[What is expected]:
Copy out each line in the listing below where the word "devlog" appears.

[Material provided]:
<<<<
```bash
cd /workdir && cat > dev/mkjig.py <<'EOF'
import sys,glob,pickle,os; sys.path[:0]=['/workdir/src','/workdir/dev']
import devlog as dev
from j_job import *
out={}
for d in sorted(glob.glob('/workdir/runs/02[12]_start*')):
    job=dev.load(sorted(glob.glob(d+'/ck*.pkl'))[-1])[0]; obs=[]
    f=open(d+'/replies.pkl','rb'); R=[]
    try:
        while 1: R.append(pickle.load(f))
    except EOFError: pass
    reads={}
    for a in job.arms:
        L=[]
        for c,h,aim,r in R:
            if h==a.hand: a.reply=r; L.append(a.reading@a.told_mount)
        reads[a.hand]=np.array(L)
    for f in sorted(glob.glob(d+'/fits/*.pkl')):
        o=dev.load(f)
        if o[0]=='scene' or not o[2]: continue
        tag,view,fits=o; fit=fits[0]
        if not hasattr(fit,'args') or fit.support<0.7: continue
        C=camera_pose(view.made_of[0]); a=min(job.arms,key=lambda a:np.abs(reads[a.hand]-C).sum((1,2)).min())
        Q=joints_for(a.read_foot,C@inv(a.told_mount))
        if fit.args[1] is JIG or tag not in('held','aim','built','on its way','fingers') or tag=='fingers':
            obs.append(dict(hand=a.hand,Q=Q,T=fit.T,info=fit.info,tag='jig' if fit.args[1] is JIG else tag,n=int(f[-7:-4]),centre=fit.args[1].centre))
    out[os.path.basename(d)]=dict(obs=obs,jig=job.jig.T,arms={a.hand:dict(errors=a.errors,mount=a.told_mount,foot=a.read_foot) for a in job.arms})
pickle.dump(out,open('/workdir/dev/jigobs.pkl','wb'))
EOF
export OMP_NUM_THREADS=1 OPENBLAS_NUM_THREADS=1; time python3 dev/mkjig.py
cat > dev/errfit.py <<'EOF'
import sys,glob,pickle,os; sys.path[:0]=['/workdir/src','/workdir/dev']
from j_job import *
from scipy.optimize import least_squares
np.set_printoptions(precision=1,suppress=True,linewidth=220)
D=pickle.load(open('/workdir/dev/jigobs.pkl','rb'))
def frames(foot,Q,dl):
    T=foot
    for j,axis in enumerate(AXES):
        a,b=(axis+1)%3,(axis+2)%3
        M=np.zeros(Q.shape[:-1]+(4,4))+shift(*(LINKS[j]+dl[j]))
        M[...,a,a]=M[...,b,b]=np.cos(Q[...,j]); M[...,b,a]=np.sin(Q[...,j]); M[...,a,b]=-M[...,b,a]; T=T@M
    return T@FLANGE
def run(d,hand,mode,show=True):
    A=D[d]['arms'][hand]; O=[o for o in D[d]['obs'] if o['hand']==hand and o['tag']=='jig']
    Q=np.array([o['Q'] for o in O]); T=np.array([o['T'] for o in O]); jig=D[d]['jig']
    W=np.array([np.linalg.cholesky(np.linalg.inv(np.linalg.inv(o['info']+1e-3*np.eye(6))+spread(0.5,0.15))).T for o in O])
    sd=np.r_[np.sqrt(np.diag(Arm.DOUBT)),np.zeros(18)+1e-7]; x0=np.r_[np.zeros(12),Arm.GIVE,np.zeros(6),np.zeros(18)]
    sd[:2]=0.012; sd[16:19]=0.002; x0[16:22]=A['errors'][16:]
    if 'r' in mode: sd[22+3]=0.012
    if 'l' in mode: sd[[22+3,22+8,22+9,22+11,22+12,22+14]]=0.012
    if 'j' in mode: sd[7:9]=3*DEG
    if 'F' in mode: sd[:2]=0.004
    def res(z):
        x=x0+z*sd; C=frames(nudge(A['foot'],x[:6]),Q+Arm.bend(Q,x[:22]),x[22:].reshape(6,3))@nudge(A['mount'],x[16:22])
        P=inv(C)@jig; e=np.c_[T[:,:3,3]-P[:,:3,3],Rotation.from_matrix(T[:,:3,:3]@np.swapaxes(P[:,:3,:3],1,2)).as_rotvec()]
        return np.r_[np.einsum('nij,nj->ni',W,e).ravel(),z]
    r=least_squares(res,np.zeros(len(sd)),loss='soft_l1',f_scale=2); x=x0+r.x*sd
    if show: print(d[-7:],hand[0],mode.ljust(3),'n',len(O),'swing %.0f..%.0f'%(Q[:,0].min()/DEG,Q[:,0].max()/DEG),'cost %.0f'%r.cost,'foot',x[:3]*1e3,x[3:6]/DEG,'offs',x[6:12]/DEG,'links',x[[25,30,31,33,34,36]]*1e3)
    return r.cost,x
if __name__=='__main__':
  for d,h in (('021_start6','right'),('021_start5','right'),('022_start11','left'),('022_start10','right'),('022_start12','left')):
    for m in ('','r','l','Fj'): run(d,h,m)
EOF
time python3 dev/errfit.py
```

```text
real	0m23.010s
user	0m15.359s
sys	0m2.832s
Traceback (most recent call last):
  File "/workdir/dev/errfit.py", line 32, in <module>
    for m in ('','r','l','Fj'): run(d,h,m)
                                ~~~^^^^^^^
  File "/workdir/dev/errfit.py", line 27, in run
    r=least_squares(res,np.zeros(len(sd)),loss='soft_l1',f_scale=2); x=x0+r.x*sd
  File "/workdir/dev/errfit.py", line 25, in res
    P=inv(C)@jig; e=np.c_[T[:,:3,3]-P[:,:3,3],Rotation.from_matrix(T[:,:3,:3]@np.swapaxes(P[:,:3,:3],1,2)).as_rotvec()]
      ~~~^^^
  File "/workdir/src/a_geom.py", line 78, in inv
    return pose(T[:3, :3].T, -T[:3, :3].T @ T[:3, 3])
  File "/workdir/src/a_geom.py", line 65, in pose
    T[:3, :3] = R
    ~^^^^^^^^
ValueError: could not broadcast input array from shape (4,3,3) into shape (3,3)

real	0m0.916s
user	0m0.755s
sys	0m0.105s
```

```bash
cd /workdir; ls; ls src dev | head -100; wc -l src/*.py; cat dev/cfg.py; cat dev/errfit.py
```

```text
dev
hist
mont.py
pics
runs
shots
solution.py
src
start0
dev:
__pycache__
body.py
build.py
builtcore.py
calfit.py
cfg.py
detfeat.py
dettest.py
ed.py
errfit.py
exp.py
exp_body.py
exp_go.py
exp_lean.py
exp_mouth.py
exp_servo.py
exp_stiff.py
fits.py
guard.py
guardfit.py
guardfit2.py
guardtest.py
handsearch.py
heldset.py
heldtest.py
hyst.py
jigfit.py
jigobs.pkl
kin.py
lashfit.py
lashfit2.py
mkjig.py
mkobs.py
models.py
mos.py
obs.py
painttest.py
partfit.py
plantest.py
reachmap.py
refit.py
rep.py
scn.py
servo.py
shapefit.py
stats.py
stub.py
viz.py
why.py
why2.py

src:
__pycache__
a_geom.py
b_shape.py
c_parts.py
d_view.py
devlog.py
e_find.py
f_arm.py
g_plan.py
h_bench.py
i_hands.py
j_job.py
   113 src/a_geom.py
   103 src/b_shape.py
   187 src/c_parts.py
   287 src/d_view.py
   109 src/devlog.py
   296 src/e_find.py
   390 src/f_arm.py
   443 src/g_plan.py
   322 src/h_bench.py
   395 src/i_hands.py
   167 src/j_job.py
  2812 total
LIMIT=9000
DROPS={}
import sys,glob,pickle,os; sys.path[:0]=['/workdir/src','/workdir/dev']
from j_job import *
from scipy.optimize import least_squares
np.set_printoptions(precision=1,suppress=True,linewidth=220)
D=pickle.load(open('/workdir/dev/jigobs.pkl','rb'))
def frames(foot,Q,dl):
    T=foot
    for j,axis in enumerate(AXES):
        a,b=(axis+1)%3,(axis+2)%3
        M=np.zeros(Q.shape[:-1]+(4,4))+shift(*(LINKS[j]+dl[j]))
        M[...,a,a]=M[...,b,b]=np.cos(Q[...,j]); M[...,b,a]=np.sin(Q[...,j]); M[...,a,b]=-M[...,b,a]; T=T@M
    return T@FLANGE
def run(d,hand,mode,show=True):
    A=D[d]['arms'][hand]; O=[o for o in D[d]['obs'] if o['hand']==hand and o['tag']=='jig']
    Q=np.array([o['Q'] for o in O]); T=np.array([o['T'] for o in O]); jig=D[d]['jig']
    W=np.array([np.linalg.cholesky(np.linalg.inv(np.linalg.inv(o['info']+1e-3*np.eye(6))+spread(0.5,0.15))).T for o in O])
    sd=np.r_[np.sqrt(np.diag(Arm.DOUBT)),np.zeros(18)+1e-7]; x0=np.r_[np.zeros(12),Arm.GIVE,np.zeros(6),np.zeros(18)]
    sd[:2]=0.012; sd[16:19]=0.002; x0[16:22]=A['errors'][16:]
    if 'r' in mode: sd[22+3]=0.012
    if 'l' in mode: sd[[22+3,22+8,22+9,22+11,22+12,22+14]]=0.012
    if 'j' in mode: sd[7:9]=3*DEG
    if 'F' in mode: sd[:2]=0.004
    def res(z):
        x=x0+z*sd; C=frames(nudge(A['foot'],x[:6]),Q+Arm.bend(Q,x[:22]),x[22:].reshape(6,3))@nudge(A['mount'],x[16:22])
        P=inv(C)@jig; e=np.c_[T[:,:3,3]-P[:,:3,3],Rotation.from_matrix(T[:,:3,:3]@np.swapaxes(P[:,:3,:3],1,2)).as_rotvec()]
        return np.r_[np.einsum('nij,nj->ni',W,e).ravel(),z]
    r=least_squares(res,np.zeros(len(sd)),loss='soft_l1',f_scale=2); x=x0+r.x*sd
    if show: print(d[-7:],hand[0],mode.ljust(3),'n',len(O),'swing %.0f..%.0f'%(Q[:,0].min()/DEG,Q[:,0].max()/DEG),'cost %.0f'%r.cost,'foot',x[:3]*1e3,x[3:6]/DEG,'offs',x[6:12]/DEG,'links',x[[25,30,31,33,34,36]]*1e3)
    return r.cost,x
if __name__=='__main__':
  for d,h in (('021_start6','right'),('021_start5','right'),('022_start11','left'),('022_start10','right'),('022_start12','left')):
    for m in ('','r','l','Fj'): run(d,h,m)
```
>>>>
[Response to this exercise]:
import devlog as dev
devlog.py
   109 src/devlog.py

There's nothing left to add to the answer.